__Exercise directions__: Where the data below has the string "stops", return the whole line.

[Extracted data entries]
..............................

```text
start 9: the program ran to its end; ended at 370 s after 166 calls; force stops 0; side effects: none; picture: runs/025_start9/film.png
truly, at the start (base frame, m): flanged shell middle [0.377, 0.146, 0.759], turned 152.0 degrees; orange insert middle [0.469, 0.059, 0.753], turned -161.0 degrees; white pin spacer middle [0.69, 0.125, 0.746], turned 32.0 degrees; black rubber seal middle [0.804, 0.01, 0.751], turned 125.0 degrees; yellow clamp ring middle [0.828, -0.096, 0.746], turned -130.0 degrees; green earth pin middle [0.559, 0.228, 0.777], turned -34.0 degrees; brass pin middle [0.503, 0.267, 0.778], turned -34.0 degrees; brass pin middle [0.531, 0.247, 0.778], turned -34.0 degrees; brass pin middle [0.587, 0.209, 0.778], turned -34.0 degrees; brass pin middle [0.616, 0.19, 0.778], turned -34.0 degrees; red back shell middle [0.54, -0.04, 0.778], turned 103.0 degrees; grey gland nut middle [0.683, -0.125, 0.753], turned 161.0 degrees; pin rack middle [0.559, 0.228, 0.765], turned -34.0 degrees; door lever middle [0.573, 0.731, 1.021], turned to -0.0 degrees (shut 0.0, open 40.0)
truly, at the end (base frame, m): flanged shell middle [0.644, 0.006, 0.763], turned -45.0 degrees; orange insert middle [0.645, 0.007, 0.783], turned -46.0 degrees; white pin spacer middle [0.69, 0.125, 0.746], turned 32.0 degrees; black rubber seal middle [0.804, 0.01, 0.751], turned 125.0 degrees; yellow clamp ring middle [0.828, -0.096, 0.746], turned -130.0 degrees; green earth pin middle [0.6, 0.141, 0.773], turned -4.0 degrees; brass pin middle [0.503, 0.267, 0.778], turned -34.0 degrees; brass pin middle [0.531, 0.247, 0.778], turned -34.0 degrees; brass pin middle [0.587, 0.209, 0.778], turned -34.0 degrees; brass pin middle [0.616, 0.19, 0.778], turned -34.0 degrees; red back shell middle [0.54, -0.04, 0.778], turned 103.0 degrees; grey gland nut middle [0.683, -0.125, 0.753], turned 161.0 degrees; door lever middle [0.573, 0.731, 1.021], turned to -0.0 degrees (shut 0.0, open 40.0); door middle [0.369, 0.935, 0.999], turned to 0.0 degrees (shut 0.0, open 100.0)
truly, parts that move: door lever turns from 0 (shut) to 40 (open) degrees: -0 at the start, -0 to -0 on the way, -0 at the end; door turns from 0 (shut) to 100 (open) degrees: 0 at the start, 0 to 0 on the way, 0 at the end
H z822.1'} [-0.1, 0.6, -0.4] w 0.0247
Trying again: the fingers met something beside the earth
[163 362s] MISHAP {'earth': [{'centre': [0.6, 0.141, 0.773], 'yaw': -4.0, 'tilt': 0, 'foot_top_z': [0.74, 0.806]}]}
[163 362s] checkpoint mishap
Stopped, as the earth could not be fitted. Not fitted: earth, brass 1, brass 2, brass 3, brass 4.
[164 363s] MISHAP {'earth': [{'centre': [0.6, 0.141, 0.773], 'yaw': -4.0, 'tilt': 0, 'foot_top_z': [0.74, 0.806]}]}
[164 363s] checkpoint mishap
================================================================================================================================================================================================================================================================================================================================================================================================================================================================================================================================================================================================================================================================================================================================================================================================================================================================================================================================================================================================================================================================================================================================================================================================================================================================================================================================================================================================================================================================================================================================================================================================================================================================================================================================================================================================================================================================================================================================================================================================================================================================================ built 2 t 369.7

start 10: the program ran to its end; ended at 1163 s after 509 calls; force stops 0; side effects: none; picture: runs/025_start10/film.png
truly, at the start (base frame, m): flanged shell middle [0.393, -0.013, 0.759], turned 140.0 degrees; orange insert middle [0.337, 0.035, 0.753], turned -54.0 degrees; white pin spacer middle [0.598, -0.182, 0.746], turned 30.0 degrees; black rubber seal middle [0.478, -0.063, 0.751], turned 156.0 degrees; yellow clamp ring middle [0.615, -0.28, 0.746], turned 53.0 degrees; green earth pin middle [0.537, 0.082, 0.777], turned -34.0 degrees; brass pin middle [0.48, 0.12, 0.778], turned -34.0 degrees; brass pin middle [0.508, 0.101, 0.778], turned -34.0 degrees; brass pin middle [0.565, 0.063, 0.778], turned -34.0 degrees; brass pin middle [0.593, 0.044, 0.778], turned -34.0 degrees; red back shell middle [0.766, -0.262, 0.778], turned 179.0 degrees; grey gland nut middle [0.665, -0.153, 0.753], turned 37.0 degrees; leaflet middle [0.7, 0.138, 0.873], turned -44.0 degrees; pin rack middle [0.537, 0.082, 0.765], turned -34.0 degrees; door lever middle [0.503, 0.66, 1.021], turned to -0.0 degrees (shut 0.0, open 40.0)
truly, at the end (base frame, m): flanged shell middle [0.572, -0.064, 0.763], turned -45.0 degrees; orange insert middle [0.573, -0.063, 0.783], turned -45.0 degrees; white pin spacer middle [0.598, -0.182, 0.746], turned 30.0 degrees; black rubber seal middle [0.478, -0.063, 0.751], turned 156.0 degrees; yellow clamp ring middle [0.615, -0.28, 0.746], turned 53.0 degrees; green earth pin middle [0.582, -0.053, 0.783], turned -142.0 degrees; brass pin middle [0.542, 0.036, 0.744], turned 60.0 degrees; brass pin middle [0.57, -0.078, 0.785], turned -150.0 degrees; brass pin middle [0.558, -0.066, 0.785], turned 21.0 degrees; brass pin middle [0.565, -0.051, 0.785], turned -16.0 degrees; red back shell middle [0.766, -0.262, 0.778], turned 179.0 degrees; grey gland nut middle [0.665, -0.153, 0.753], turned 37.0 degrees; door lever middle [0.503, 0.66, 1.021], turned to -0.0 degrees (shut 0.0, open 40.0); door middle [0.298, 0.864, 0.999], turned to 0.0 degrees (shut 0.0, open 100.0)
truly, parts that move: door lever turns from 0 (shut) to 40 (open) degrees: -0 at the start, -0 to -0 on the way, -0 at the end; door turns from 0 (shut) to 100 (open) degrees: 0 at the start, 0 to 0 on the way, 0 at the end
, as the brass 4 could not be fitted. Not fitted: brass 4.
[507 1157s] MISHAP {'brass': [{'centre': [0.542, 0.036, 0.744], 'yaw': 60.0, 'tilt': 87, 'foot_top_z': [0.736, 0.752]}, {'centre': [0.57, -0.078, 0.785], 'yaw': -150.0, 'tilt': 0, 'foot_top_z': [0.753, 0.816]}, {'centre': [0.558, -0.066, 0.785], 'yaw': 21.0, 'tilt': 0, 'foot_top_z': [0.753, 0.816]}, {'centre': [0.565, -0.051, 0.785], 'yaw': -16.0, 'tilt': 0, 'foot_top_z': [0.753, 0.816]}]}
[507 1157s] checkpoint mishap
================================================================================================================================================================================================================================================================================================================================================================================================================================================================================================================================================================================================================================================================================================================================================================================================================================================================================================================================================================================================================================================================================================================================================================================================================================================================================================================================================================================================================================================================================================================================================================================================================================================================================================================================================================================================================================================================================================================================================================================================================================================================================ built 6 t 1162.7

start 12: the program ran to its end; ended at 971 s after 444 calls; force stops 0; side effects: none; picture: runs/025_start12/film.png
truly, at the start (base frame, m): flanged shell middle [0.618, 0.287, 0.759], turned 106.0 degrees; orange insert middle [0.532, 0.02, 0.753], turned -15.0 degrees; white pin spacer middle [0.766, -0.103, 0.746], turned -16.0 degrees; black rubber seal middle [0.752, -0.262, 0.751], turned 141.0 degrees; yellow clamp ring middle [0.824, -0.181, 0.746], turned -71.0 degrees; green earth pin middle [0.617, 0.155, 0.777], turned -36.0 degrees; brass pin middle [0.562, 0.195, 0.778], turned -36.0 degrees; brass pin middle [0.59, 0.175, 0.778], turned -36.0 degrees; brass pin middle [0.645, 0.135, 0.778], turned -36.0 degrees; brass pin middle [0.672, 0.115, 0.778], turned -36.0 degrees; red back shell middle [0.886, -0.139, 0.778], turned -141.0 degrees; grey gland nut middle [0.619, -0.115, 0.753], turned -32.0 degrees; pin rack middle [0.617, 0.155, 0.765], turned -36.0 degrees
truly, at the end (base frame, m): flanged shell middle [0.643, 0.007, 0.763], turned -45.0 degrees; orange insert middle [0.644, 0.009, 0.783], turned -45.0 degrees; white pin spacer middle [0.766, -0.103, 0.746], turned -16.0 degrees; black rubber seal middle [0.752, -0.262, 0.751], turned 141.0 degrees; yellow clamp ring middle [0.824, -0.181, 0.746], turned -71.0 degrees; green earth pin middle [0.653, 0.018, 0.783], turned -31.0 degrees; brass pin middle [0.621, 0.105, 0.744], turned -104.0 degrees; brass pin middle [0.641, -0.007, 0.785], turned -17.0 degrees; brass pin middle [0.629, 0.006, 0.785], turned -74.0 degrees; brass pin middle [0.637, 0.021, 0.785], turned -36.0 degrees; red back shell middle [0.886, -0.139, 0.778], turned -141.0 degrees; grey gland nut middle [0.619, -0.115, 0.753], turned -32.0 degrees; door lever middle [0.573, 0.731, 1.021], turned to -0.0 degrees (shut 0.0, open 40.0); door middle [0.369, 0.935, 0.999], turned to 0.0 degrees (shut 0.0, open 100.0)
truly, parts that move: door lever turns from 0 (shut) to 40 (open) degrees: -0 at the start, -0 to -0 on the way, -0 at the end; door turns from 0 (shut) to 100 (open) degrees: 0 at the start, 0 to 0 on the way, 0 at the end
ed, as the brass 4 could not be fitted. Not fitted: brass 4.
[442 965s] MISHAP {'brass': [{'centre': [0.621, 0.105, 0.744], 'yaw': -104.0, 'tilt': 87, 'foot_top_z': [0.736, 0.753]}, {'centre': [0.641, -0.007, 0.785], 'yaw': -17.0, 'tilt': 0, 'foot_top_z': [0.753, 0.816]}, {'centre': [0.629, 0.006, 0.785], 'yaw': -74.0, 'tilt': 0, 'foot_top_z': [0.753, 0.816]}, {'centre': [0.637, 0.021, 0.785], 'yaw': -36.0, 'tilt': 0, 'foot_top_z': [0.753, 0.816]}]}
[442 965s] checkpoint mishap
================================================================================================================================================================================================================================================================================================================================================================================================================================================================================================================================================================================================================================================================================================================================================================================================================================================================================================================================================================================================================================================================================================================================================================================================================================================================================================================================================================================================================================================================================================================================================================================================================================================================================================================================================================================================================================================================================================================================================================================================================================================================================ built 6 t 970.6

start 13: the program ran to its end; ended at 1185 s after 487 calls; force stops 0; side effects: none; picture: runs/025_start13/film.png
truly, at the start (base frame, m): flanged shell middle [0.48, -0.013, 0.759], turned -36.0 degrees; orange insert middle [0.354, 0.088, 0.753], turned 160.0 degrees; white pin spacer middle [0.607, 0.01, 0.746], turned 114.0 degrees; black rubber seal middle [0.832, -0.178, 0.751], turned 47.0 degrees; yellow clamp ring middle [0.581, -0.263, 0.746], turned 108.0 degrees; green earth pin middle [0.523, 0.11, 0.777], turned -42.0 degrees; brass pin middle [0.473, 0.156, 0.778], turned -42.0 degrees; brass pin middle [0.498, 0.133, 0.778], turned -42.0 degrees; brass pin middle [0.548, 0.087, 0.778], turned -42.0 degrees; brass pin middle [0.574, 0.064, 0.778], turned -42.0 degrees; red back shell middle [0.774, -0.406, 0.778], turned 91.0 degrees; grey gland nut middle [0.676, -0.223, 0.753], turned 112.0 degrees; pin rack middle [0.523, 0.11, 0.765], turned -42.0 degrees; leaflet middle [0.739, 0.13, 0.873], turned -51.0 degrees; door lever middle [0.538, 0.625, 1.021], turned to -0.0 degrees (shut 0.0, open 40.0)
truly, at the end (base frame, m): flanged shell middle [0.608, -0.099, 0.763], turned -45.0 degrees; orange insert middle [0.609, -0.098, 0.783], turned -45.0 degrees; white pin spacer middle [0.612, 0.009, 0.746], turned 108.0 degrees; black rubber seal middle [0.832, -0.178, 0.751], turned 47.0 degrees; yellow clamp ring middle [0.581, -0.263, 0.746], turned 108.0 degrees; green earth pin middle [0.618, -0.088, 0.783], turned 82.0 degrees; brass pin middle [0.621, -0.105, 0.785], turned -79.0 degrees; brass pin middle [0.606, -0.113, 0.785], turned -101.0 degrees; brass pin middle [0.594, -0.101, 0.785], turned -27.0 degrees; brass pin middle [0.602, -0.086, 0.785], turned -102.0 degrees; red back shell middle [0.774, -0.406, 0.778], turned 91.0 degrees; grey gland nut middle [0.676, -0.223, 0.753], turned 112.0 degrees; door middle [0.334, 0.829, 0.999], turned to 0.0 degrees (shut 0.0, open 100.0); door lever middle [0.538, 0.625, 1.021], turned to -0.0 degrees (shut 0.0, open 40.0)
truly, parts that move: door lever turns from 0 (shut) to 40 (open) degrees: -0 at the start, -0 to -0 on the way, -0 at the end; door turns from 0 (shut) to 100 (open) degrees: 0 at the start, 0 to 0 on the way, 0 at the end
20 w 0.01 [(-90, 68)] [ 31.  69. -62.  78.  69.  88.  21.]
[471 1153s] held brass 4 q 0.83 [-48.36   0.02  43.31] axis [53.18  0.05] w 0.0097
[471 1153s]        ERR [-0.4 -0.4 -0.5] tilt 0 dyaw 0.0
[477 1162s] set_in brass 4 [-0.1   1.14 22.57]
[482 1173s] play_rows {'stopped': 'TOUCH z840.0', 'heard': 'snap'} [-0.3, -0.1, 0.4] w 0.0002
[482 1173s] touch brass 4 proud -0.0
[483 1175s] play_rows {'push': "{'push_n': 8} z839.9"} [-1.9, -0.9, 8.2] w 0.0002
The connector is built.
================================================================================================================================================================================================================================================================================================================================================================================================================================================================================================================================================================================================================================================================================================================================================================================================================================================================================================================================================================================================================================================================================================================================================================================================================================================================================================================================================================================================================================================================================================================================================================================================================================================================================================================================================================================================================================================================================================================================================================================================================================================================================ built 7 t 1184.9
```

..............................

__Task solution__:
start 9: the program ran to its end; ended at 370 s after 166 calls; force stops 0; side effects: none; picture: runs/025_start9/film.png
start 10: the program ran to its end; ended at 1163 s after 509 calls; force stops 0; side effects: none; picture: runs/025_start10/film.png
start 12: the program ran to its end; ended at 971 s after 444 calls; force stops 0; side effects: none; picture: runs/025_start12/film.png
start 13: the program ran to its end; ended at 1185 s after 487 calls; force stops 0; side effects: none; picture: runs/025_start13/film.png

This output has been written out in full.